In the midst of the Deflategate saga last year, the Patriots passed the Cowboys as America’s most disliked NFL team. Not surprisingly, a run to the Super Bowl hasn’t changed things.
For the second year in a row, New England was tabbed as least favorite squad by the most respondents in an annual football-centric survey conducted by Public Policy Polling, although the margin over Dallas has tightened since last year’s poll.
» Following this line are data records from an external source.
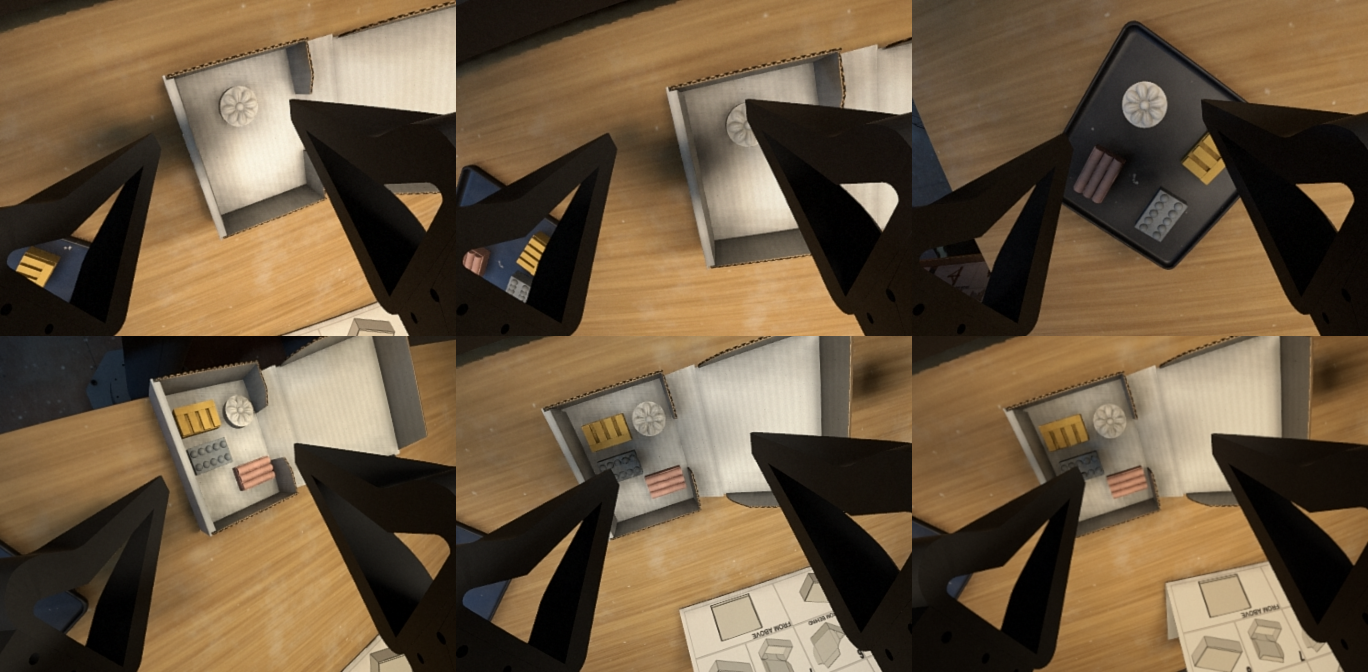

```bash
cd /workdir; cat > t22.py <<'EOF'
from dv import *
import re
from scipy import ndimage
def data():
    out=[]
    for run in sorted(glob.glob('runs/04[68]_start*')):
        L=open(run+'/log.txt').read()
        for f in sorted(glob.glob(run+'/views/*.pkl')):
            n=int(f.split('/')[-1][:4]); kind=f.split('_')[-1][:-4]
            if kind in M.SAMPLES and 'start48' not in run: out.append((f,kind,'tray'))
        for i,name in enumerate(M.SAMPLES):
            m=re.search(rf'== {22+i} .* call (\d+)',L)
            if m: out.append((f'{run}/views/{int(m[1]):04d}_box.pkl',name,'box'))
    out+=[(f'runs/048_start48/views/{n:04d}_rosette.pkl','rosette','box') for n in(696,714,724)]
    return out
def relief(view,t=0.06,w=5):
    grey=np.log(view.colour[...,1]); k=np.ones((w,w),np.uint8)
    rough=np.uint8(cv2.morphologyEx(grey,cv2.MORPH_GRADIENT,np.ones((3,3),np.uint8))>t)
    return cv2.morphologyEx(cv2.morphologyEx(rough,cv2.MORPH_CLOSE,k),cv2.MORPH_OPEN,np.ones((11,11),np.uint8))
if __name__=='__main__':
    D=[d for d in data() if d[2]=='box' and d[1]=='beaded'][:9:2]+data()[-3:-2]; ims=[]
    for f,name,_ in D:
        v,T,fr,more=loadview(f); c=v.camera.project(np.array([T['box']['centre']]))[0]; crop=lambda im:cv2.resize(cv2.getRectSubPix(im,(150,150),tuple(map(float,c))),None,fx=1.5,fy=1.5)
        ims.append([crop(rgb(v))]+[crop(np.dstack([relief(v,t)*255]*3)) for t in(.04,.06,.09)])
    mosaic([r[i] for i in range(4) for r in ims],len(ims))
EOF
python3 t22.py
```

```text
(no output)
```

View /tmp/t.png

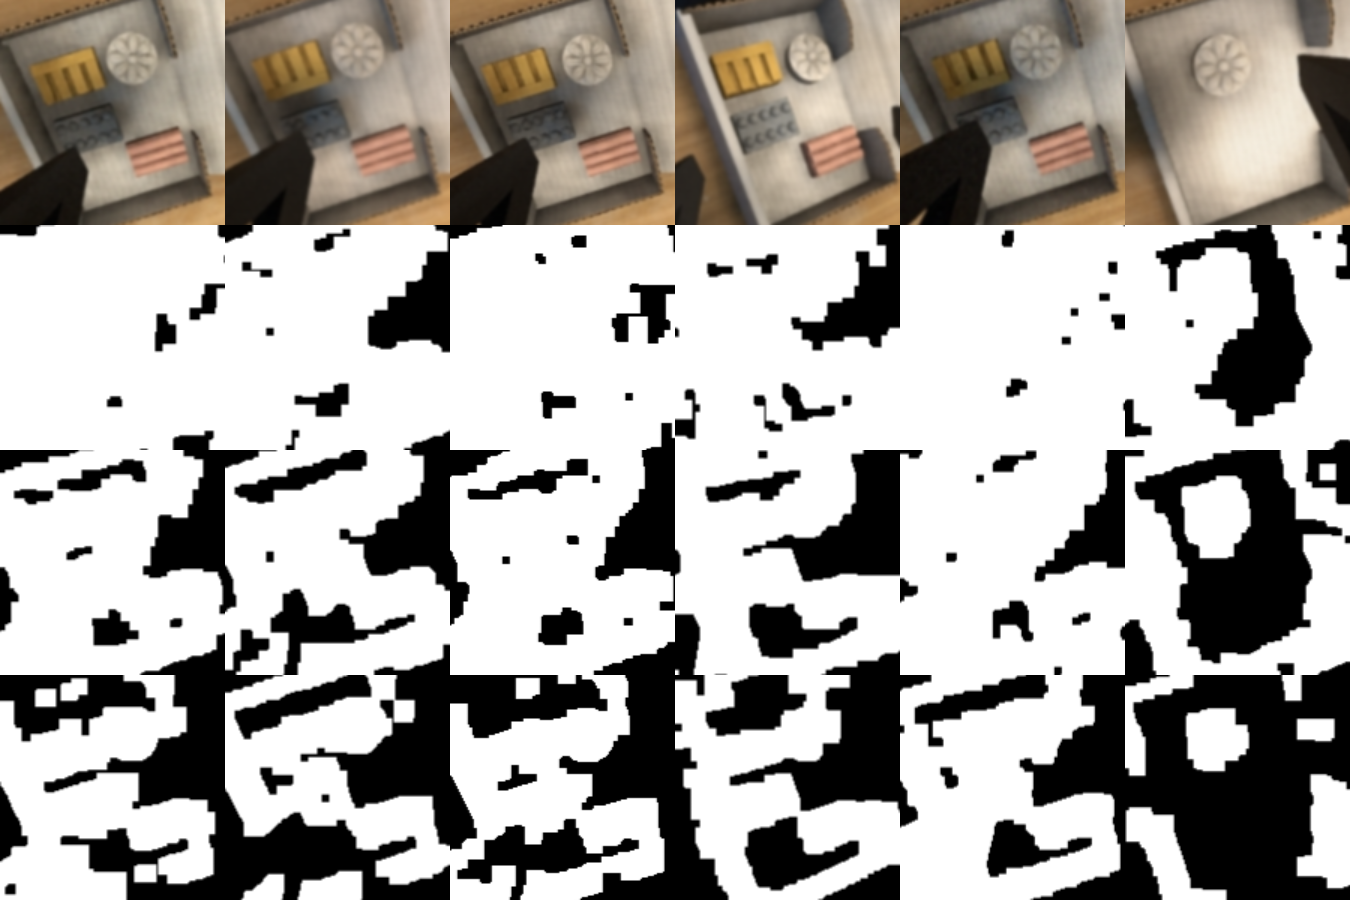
The Patriots came out on top (or the bottom) with a margin of two percentage points this year, 21 to 19. New England held an advantage of three percentage points in 2016, when PPP announced that the Cowboys had been out-hated for the first time since they began conducting the survey.
The poll, conducted among 378 NFL fans contacted last week mostly by phone, has a margin of error of plus or minus five percent points, so Dallas might actually still be America’s Team People Love to Hate. But the poll confirms that Tom Brady and Co. have spent so many years dominating the NFL that fans have developed some pretty strong feelings about them.
It makes sense, then, that many more respondents said they were rooting for the Falcons, rather than the Patriots, in the Super Bowl (Atlanta was preferred by 53 percent of respondents compared with just 27 percent who wanted New England; 20 percent were not sure). The Falcons were picked by the fewest respondents, just 3 percent, when asked about their least favorite NFL squad (other listed options included the Bears, Broncos, Packers, Giants, Steelers and Seahawks, plus a possible answer of “another team”).
Tom Brady proved polarizing, emerging as both the most and least liked quarterback when given the options of him, Eli Manning, Cam Newton, Dak Prescott, Aaron Rodgers, Ben Roethlisberger, Matt Ryan, Russell Wilson and, for some reason, Tim Tebow. When asked who they thought would actually win the Super Bowl, most respondents went with the Patriots (52 percent to 36 percent over the Falcons).
Patriots Coach Bill Belichick was seen as more favorable than not (40 percent vs. 34 percent), but the same cannot be said of the team’s nemesis, NFL Commissioner Roger Goodell, whose job performance was viewed unfavorably by 37 percent of respondents, as opposed to favorably by 22 percent. Joe Flacco’s disappointing season resulted in more people saying he was not an elite quarterback than last year (41 percent vs. 35 precent).
More respondents this year thought the Redskins should not change their name, 69 percent vs. 64 percent last year, while the percentage saying the team should change its name dropped from 25 to 20. Meanwhile, the percentage who thought of the Cowboys as “America’s Team” crept up, from 27 to 30.
As for the question of whether Lady Gaga was a good choice to perform during halftime of the Super Bowl, the survey broke down along notably partisan lines. While 45 percent overall opted for “good” to 38 percent who gave the thumbs-down, just 32 percent of Donald Trump voters were pro-Gaga, compared with 57 percent of Hillary Clinton voters.